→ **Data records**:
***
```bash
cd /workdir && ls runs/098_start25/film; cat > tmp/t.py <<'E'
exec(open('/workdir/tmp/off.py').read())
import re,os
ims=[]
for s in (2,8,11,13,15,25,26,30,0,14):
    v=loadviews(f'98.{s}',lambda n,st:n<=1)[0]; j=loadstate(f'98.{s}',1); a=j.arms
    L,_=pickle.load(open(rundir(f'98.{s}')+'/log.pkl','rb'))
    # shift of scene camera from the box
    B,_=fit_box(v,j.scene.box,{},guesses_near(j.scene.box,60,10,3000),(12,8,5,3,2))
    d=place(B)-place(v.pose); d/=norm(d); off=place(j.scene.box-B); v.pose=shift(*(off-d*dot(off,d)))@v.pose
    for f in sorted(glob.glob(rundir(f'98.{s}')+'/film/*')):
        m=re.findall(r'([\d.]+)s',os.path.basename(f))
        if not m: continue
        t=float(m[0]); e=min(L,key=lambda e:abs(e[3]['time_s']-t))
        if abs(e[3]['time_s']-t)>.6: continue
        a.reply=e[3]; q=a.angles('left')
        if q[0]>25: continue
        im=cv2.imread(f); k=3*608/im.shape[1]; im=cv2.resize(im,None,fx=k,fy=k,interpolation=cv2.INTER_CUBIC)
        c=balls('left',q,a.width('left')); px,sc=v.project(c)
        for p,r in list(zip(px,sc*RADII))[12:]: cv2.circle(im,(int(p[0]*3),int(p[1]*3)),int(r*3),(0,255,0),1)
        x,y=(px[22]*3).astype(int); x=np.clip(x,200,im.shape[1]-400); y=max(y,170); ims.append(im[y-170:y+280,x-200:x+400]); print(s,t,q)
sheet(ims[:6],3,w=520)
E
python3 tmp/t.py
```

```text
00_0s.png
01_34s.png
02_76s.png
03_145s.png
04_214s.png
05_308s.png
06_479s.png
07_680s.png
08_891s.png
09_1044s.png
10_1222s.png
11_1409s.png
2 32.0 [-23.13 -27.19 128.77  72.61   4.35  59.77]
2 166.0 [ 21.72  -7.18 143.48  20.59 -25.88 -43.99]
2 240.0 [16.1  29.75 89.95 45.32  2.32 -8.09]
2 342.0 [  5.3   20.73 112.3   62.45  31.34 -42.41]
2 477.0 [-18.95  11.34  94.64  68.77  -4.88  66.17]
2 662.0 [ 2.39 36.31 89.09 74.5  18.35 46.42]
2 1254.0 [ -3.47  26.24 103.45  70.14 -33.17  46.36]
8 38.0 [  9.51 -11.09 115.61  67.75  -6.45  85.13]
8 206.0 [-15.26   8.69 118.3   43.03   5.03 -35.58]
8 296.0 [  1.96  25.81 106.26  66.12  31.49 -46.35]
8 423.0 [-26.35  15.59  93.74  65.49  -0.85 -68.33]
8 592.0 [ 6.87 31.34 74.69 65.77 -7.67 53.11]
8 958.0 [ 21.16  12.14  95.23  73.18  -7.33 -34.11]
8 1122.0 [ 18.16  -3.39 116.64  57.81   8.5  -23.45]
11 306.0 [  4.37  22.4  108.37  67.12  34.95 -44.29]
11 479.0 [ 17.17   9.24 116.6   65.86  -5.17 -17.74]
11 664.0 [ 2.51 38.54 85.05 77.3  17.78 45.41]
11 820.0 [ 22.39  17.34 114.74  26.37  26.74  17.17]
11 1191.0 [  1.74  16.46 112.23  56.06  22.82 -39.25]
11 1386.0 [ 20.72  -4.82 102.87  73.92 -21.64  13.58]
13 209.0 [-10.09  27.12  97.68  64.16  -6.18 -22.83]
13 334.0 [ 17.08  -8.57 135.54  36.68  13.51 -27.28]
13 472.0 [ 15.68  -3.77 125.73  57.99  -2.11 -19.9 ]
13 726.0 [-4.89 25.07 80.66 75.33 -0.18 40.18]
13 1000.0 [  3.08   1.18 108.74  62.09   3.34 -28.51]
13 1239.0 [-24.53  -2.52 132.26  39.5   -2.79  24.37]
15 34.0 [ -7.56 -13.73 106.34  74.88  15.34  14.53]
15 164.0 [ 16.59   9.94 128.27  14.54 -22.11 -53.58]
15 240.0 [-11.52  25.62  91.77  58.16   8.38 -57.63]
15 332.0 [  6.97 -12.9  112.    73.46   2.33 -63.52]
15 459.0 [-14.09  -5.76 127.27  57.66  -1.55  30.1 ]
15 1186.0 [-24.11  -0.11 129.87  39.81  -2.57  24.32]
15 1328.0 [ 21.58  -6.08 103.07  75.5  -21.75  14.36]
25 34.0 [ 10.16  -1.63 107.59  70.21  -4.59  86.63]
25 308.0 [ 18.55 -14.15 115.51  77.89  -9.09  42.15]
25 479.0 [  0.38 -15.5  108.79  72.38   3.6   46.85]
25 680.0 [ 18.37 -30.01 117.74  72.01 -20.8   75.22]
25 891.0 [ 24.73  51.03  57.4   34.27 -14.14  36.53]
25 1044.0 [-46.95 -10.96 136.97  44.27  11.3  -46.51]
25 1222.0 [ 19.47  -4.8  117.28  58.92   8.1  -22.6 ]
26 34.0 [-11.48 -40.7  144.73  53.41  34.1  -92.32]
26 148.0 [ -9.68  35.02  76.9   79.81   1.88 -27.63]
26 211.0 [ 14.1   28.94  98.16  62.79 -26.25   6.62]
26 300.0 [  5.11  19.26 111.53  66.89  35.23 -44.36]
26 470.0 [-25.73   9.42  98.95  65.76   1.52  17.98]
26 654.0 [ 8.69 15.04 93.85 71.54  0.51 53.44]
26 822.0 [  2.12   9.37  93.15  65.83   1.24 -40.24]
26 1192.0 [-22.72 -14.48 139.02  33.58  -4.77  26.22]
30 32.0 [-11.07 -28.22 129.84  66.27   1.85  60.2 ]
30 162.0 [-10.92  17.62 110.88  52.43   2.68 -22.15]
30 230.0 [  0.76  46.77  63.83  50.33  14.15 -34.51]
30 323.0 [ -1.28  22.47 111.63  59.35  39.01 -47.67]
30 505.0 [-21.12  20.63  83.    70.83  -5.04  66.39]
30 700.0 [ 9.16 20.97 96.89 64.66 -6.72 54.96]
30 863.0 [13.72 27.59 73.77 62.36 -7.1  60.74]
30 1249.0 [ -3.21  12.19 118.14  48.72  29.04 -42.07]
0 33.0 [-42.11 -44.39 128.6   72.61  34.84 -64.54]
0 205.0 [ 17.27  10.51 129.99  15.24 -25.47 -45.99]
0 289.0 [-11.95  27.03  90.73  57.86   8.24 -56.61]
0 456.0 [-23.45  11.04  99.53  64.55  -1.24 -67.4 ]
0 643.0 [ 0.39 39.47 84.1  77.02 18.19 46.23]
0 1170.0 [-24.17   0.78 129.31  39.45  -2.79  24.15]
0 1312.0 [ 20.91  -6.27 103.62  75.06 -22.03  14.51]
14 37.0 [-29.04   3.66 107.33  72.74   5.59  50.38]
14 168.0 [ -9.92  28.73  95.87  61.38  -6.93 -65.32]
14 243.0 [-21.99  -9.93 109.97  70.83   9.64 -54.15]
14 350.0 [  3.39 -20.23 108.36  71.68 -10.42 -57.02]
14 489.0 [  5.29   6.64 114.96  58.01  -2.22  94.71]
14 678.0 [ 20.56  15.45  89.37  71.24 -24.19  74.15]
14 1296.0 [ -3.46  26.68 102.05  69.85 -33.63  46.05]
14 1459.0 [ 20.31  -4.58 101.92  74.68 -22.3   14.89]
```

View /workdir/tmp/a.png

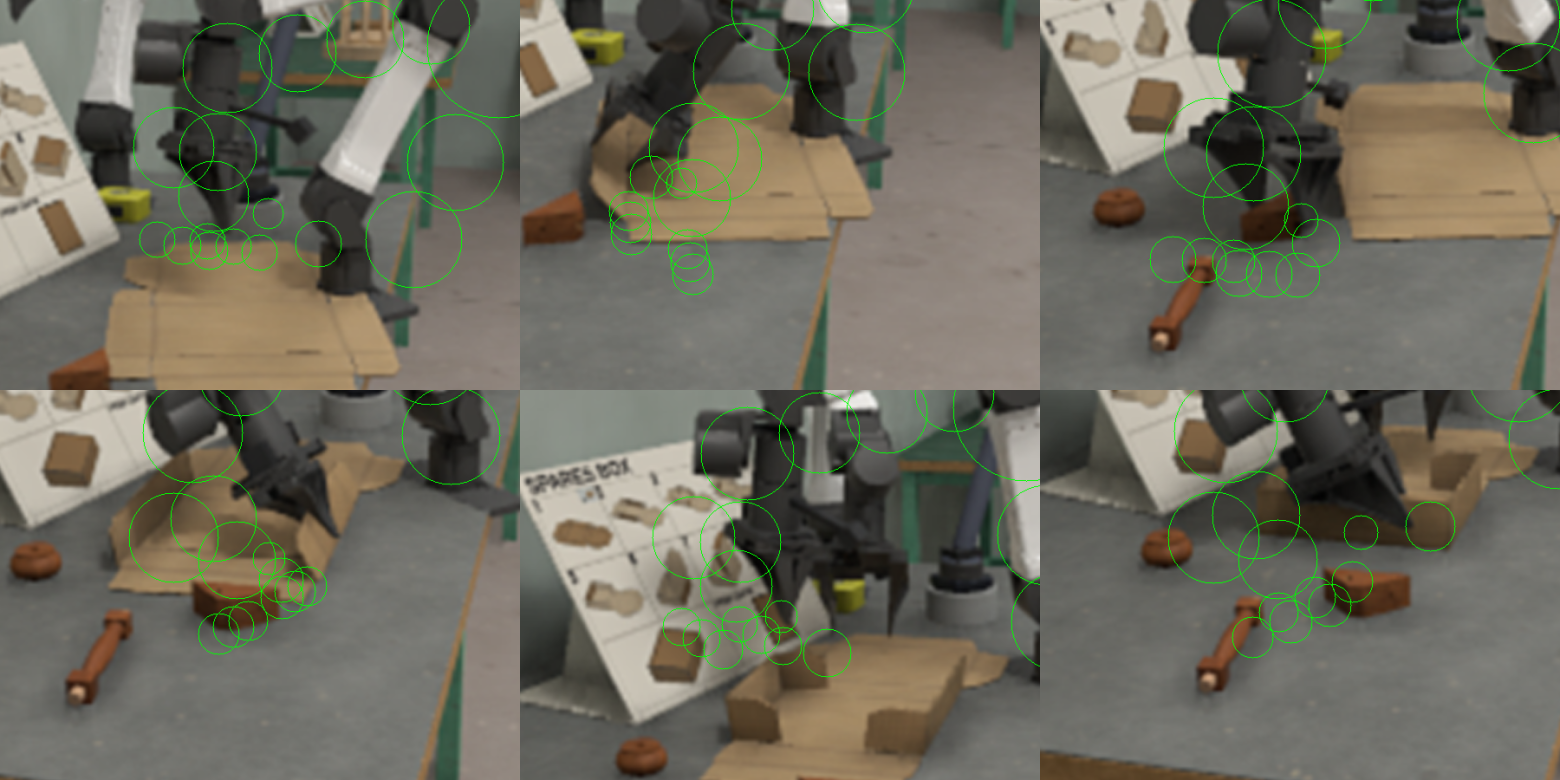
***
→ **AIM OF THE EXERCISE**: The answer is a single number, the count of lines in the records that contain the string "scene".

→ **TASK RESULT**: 3